The line wasn't moving.

Or if it was, it was moving at the speed of a depressed turtle.

No... no fucking way I'm doing that line.

The decision was almost instinctive. The same instinct that had made him cut the cafeteria line in middle school, ignore turns at the supermarket when he only had one thing, and slip onto the bus through the back door.

If I play dumb and walk with enough confidence, nobody's going to say anything… That works everywhere… or at least it worked on Earth, and therefore it has to work here too.

Universal rule number one: if you walk like you know where you're going, nobody questions you.

Jake straightened his back, shoved his hands into his pants pockets, and started walking straight toward the entrance, passing right by the line with an attitude of "I have a very important appointment and all of you are in my way."

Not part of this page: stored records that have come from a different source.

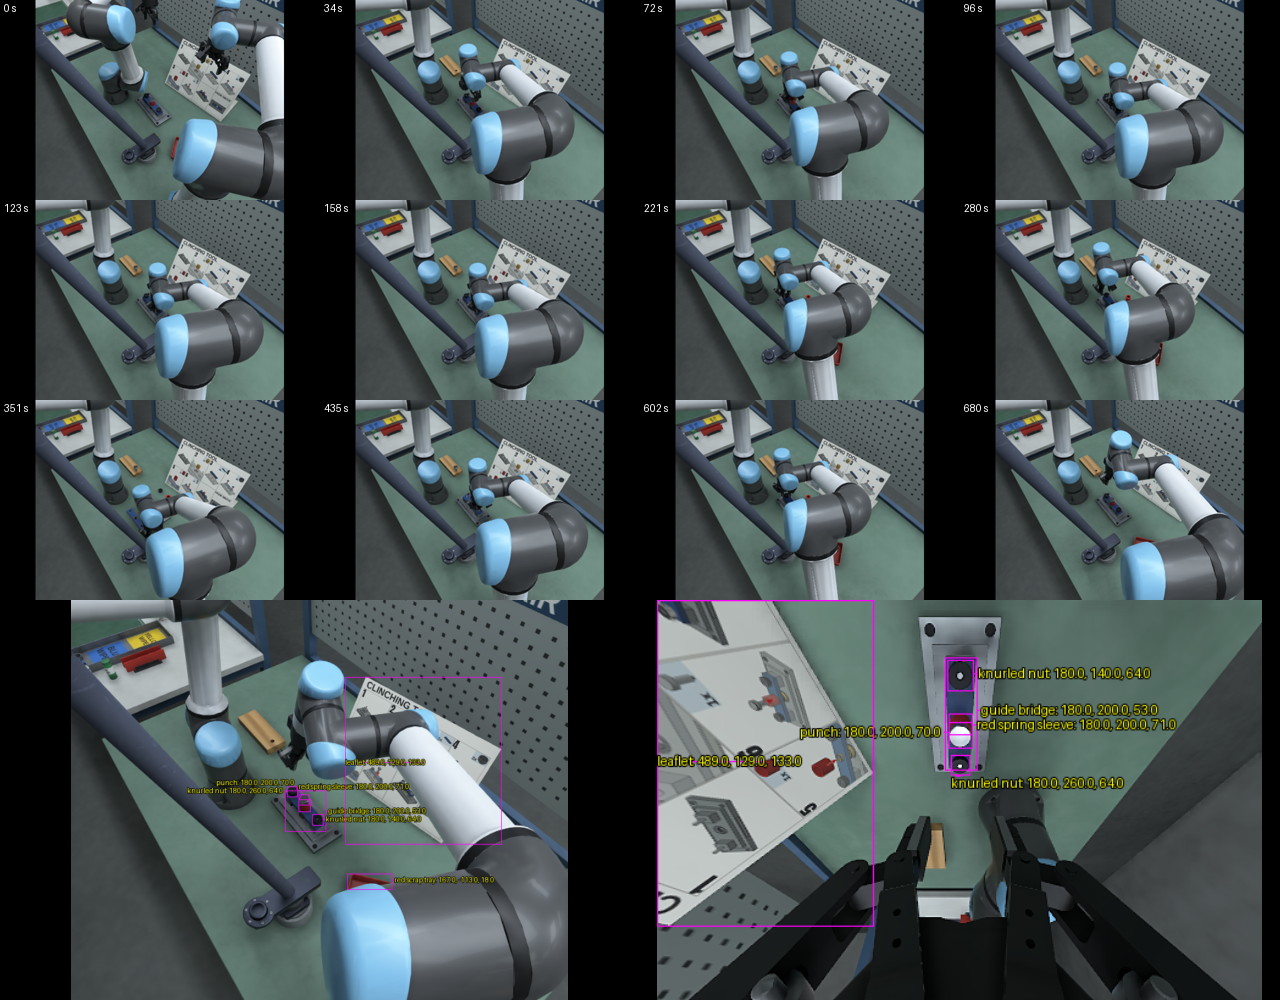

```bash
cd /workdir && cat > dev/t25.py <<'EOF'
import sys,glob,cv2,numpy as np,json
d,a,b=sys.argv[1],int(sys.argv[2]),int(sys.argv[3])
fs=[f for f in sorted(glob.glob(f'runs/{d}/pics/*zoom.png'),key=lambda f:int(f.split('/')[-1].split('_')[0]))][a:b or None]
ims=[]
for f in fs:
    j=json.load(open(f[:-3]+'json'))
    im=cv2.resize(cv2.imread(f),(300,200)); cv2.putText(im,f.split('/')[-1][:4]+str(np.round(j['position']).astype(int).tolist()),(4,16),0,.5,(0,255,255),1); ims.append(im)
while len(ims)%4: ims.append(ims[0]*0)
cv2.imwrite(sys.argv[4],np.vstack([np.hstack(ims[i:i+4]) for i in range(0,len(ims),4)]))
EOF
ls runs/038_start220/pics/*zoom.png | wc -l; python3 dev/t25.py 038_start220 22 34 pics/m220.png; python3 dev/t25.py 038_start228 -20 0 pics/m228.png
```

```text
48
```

He passed the humanoid lizard, then what looked like a robot, and then all kinds of creatures, all different from one another.

Great, it's working… Nobody's—

"HEY!"

Shit.

"YOU! SKULL-FACE! THE LINE IS BACK THERE!"

The voice came from a creature that looked like a bipedal boar with crooked teeth and a Hawaiian shirt. It pointed toward the end of the line with a thick, hairy finger.

Jake kept walking.

If you don't see it, it's not there... that's a universal rule too.

"ARE YOU IGNORING ME, BONES?!"

"He's right!" another voice joined in, this time from a figure that looked like a normal man except for the fact that his head was a wall clock. "I'VE BEEN IN THIS LINE FOR FORTY HOURS! FORTY! AND THIS IMBECILE THINKS HE CAN JUST WALK IN LIKE NOTHING!"

"I've been here sixty!" someone farther back shouted, a creature that was basically a bunch of arms stacked on top of each other.

"I've been here eighty!" another voice roared from somewhere far down the line.

Suddenly, a chorus of protests erupted around him.

"Get back in line, bastard!"

"No cutting here!"

"Even dead, nobody respects turns!"

Jake felt the stares drilled into him, the weight of collective indignation from an infinite line of creatures who were already in a bad mood before he arrived.

Well... I guess universal rule number one doesn't apply in Hell.

Who would've thought.

Jake was about to turn around, hands raised in surrender and a made-up excuse forming in his mouth, when something interrupted him.

"BONE SACK!"

The voice was sharp, shrill, and came from above.

Jake looked up.

Floating about two meters over his head was a black sphere the size of a basketball. It was completely smooth except for two eyes.

Two huge yellow eyes, with vertical pupils like a cat's, staring at him with a mix of annoyance and impatience Jake recognized immediately.

It was the same look cashiers gave him when he spent five minutes digging for coins in his pockets.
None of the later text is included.